Suffering is layered with suffering as damaged survivors seem doomed to meet each other continuously for all time
Related Stories
Connections proliferate. We initially encounter Evan as a boy trying to flee the island of Water. His trial's jury contains the Freya who shows up again in Fire. Aaron, the father from Air, partners with Freya and has a child with Willow's daughter. Supporting characters from one account return in cottages, taverns or courtrooms in another.
These narrative elements may sound complex, but the author knows how to propel a narrative – his prior popular Holocaust drama has sold many copies, and he has been translated into many languages. His direct prose shines with gripping hooks: "in the end, a doctor in the burns unit should know better than to play with fire"; "the first thing I do when I come to the island is change my name".
Personality Development and Narrative Power
Characters are drawn in brief, powerful lines: the empathetic Nigerian priest, the disturbed pub landlord, the daughter at war with her mother. Some scenes resonate with melancholy power or perceptive humour: a boy is struck by his father after wetting himself at a football match; a biased island mother and her Dublin-raised neighbour trade insults over cups of diluted tea.
The author's ability of bringing you fully into each narrative gives the comeback of a character or plot strand from an previous story a authentic frisson, for the opening times at least. Yet the collective effect of it all is numbing, and at times almost comic: pain is accumulated upon trauma, chance on chance in a dark farce in which wounded survivors seem destined to encounter each other continuously for forever.
Conceptual Complexity and Final Evaluation
If this sounds not exactly life and more like uncertainty, that is element of the author's point. These hurt people are oppressed by the crimes they have suffered, stuck in routines of thought and behavior that churn and descend and may in turn damage others. The author has talked about the impact of his own experiences of abuse and he portrays with compassion the way his ensemble negotiate this perilous landscape, reaching out for treatments – solitude, cold ocean swims, resolution or refreshing honesty – that might provide clarity.
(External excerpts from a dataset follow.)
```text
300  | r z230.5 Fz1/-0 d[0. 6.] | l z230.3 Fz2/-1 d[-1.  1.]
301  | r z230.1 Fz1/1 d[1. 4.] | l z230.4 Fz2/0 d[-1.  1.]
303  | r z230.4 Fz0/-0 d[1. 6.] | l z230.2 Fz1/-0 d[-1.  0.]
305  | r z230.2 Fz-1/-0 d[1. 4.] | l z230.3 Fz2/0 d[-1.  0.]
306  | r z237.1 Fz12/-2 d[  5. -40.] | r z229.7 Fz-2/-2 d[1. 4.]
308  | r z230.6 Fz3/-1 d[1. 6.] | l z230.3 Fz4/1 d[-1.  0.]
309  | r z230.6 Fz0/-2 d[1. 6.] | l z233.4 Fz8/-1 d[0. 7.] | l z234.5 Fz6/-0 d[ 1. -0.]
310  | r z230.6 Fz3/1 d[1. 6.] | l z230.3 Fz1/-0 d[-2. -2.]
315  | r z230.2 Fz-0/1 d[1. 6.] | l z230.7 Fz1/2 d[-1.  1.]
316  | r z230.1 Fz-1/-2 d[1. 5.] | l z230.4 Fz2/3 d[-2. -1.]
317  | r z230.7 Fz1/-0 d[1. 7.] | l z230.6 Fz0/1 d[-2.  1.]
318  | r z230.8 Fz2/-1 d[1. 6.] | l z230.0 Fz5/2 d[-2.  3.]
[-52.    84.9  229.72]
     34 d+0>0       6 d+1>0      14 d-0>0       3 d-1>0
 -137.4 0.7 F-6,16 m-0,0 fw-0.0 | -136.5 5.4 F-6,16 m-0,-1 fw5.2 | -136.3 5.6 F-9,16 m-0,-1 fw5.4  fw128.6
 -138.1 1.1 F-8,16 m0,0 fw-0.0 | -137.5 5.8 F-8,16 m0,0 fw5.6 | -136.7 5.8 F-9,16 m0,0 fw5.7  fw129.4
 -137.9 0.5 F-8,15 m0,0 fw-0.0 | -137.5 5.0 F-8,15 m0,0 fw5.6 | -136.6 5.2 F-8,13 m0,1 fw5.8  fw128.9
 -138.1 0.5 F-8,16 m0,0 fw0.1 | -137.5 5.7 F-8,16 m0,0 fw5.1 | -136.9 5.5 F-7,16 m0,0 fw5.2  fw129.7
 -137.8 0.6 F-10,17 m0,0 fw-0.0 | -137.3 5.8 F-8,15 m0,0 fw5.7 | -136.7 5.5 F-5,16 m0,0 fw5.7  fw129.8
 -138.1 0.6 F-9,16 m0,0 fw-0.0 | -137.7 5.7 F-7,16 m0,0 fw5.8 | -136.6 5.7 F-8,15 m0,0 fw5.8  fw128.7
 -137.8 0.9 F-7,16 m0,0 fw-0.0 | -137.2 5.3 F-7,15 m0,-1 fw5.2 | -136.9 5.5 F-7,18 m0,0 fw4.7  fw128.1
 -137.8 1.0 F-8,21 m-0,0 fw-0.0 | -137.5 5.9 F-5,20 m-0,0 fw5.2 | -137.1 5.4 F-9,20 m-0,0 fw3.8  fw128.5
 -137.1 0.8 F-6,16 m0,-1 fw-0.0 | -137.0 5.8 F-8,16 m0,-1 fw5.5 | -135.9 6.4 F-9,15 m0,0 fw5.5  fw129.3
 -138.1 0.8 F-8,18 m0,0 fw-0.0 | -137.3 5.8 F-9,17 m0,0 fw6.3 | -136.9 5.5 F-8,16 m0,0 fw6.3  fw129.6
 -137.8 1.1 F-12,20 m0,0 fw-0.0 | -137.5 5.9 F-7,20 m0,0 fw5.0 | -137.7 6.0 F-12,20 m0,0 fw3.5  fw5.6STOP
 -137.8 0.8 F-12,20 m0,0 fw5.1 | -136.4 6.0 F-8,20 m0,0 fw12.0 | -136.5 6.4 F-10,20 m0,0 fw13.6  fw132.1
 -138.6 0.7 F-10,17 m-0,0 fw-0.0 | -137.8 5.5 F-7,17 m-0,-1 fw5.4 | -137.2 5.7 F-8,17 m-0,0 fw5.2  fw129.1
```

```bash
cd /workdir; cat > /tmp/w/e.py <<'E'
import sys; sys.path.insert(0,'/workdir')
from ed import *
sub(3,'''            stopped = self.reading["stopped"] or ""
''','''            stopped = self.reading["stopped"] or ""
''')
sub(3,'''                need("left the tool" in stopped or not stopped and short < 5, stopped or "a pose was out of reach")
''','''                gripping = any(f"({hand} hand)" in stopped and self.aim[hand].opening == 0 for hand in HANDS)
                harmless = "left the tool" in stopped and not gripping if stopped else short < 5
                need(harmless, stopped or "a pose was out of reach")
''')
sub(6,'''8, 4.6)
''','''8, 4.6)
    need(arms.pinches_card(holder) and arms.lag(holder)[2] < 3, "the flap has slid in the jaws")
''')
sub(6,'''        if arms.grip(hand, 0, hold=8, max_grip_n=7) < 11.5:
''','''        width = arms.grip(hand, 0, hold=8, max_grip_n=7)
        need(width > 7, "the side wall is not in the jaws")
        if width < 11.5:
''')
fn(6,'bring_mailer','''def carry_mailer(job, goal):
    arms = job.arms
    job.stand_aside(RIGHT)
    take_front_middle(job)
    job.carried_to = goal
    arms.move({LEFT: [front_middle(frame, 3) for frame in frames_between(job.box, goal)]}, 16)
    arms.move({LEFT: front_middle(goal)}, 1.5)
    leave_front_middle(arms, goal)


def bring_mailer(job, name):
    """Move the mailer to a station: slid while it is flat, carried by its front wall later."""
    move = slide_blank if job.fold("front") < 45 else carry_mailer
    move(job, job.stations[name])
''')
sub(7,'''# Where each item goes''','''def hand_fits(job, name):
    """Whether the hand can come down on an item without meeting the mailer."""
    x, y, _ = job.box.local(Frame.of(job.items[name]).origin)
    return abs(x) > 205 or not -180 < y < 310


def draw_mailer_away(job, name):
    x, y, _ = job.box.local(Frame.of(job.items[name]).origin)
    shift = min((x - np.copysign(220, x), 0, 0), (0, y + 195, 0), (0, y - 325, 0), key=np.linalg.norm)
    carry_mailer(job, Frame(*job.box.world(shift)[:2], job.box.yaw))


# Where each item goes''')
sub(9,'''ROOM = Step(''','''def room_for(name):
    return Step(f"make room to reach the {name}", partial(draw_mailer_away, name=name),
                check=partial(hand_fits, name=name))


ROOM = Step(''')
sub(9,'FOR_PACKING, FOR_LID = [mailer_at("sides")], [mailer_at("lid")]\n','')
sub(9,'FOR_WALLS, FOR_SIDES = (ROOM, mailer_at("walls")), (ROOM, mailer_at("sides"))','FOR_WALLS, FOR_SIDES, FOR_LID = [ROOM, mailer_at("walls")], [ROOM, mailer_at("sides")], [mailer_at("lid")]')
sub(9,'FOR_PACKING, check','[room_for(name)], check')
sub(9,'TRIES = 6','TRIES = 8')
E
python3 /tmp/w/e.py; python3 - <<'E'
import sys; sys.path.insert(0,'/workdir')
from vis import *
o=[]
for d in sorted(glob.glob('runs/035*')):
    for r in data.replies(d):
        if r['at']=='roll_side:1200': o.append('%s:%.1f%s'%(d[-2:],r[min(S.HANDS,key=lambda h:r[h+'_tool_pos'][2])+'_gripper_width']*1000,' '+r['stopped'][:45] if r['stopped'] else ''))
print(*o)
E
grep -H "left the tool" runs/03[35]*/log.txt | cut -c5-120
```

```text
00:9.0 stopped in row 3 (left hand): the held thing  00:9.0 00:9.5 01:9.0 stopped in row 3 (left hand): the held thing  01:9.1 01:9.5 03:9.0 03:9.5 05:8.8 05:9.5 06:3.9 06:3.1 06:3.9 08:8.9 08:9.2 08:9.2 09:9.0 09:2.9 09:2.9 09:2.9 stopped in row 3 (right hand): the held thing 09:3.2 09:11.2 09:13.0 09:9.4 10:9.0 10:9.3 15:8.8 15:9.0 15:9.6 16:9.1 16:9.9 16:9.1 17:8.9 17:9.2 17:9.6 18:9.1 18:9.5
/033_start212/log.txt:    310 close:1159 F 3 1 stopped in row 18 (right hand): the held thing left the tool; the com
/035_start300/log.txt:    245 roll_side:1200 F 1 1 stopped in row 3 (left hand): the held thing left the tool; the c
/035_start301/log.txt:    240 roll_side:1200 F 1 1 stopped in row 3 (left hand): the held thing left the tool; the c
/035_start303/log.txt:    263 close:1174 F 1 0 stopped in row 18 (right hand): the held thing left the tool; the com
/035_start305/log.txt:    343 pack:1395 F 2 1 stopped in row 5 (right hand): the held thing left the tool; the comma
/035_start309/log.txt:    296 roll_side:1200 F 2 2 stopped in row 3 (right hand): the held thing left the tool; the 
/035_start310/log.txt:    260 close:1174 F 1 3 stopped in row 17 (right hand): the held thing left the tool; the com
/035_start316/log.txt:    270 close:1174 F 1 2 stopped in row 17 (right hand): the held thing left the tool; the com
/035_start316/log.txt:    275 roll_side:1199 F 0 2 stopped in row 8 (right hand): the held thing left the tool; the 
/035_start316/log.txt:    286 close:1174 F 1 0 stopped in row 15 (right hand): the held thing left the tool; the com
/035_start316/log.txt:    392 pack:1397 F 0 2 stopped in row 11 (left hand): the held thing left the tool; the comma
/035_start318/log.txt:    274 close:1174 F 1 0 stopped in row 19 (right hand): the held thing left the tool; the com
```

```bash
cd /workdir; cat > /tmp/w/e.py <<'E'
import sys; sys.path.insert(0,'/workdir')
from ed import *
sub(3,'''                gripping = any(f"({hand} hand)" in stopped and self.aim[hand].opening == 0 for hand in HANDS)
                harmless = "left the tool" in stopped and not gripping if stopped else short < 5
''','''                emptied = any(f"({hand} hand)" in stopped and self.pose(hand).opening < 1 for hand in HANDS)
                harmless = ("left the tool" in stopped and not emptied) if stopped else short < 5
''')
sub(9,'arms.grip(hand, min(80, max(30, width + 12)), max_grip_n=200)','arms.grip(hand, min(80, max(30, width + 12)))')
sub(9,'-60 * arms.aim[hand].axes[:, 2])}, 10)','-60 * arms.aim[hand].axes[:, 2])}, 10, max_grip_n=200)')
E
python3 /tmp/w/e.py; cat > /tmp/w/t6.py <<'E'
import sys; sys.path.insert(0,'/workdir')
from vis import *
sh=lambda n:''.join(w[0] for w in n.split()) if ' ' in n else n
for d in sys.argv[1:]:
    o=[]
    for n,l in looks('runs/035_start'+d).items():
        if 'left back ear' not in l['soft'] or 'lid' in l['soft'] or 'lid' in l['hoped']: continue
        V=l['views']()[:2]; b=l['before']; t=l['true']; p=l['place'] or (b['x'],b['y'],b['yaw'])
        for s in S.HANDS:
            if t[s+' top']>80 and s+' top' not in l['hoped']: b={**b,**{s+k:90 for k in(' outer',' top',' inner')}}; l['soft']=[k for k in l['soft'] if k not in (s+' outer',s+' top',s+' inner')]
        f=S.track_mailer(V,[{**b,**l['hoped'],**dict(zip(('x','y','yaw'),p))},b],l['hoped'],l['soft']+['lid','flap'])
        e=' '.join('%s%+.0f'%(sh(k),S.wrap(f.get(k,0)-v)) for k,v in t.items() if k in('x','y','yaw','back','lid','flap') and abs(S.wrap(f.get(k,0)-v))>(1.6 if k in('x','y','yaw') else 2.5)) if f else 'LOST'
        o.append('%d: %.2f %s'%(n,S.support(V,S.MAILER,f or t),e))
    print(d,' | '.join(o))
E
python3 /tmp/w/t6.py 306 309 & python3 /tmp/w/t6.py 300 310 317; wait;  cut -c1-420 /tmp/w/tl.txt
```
The book's "elemental" structure isn't particularly informative, while the brisk pace means the examination of gender dynamics or digital platforms is primarily surface-level. But while The Elements is a flawed work, it's also a completely accessible, victim-focused saga: a valued riposte to the typical fixation on detectives and perpetrators. The author shows how trauma can run through lives and generations, and how years and tenderness can quieten its aftereffects.